5.   Quiet here means absence of sound. Well, I’ll amend that.  When it’s not hunting season, it’s quiet, very quiet.  The sounds one might hear are crickets, bullfrogs, birds, dogs barking, the occasional clip-clop of a horse walking down the road, and wind.  Certainly, cars driving by, tractors mowing hay in a field down the road, or a 4-wheeler can all be heard off and on.  But those sounds are, truly, few and far between.  Randomly, we’ll hear a fighter jet or a military cargo plane overhead, but that’s always kind of exciting.  Strangely enough, though, cows only seem to be in labor in the wee hours of the morning….

4.   Time moves at a different pace here. I’ve been to LA, to NYC, and Chicago.  And I confess, I’m probably much more a city girl than country girl.  I enjoy the fast pace and the ability to always have something to do or somewhere to go.  So I simply can not overstate the difference in attitudes between those living in urban areas and those living in rural ones.  In the country, the importance of one’s time is measured by the length of conversations.  In cities, or even suburbs for that matter, time is measured by how much one has accomplished.  Yes, I know that this might just be the difference between Type A or B individuals, and there are enough of both in each setting, yet I would argue that regardless of what type one is, country folk seem to value relationship over achievement.

3.   There is NOTHING to do, yet, there is so MUCH to do. Property is bigger, so one can literally spend the whole day mowing, weeding the garden, or canning the harvest.  I have spent hour upon hour peeling, pitting, and canning peaches, or chopping tomatoes and onions for homemade salsa.  And while homemade is a “good thing”, as Martha Stewart would say, it’s also an exhaustingly overwhelming thing sometimes.  On the other hand, unless square dancing or whittling is your passion, there’s not a whole lot to do for entertainment here.
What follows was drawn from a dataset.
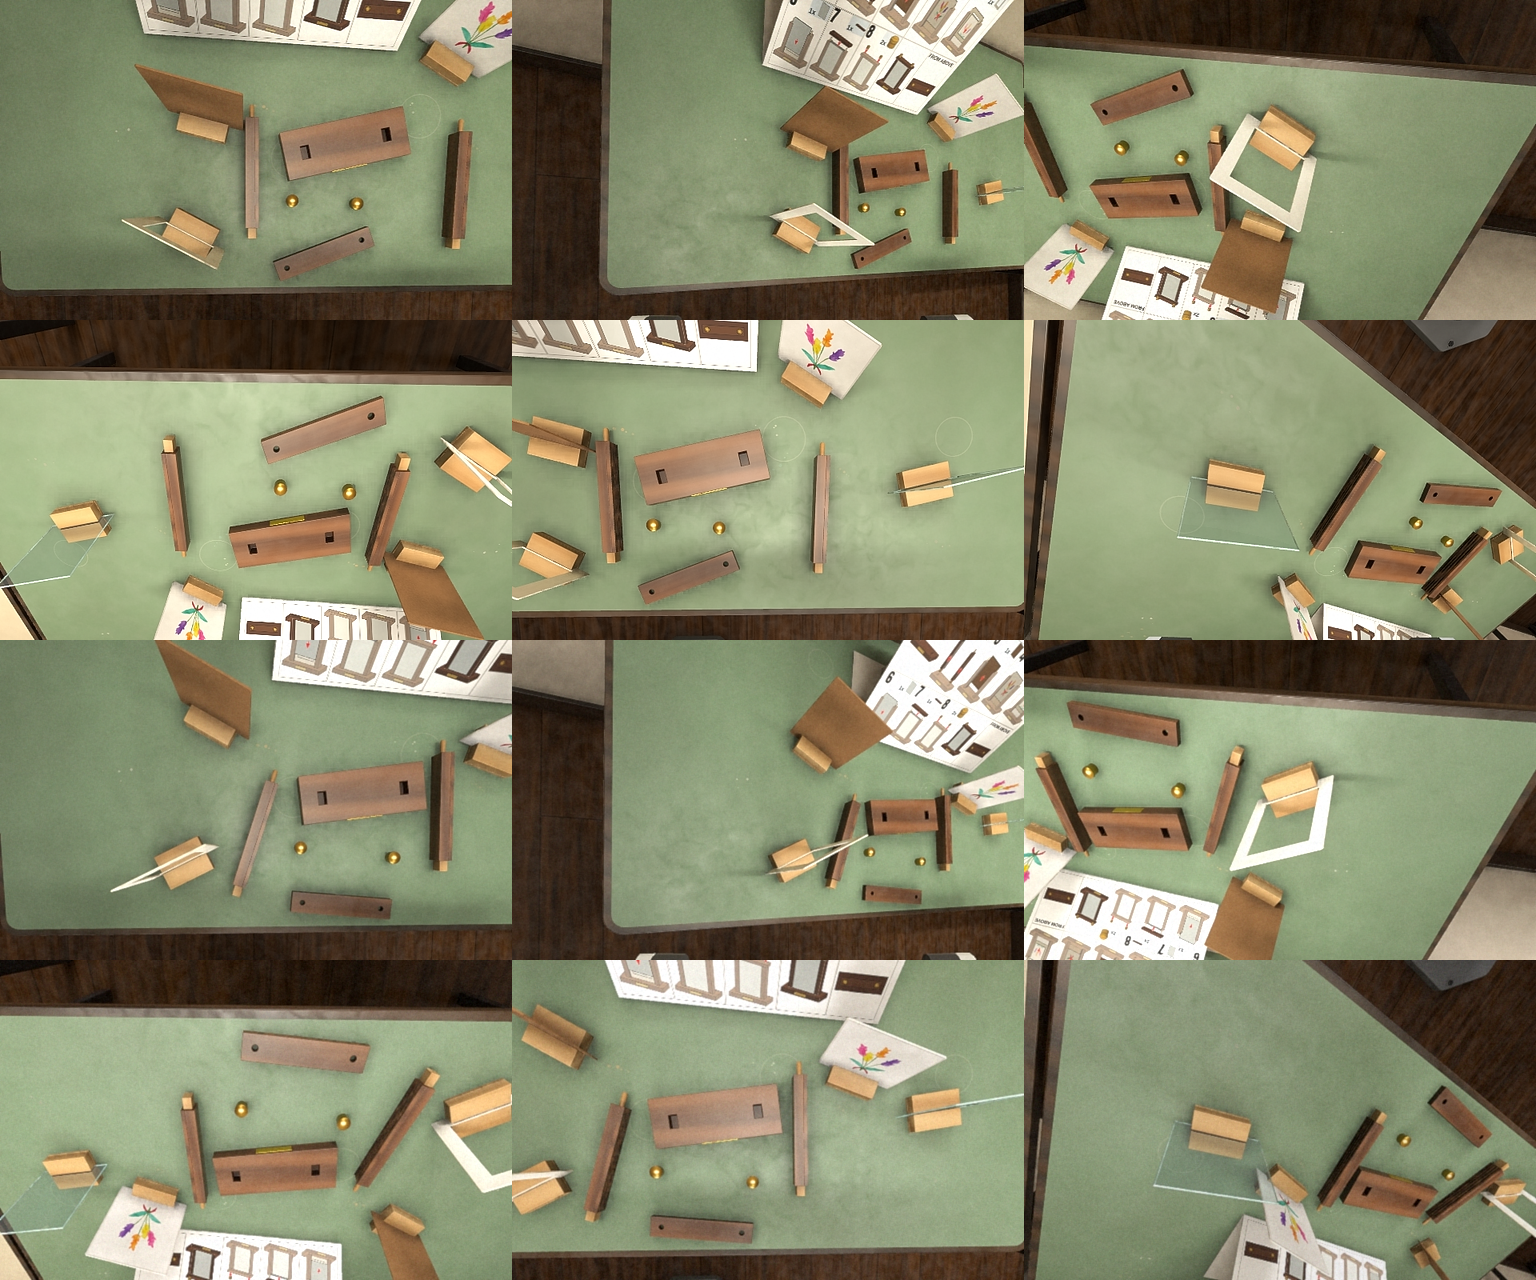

2.     No matter how old you are in relation to someone else’s age, you’re always addressed as “Ma’am” or “Sir.” Seriously.  You’d think this might just be exclusively southern, but I’ve been in the northern plains countryside, and the backwoods western mountain areas, and been addressed as “Ma’am” by people twice – and half – my age.  While there is a great deal of emphasis in society placed on revering diversity, in the red state/flyover parts of the nation, there’s an even greater emphasis placed on respecting common courtesy.

1.      Despite small town America being linked with NASCAR,  most people don’t drive fast… at all! I grew up in Orlando, where everyone, it seems, drives slow because they’re busy looking for highway exit numbers.  But here, no matter whether you’re on a narrow rural road or a two lane “highway,” people just drive slow.  Picture your great-grandma going out for a Sunday drive; there is no obvious hurry from destination to destination here.  Our family jokes that everyone learns to drive on a tractor here, and that’s why no one can exceed 35 mph., but I don’t doubt there’s a little bit of truth in that.

There are many more differences in country living versus urban living, but these to me are the most obvious.  That, and maybe how wonderful it is to grow really flavorful, juicy tomatoes!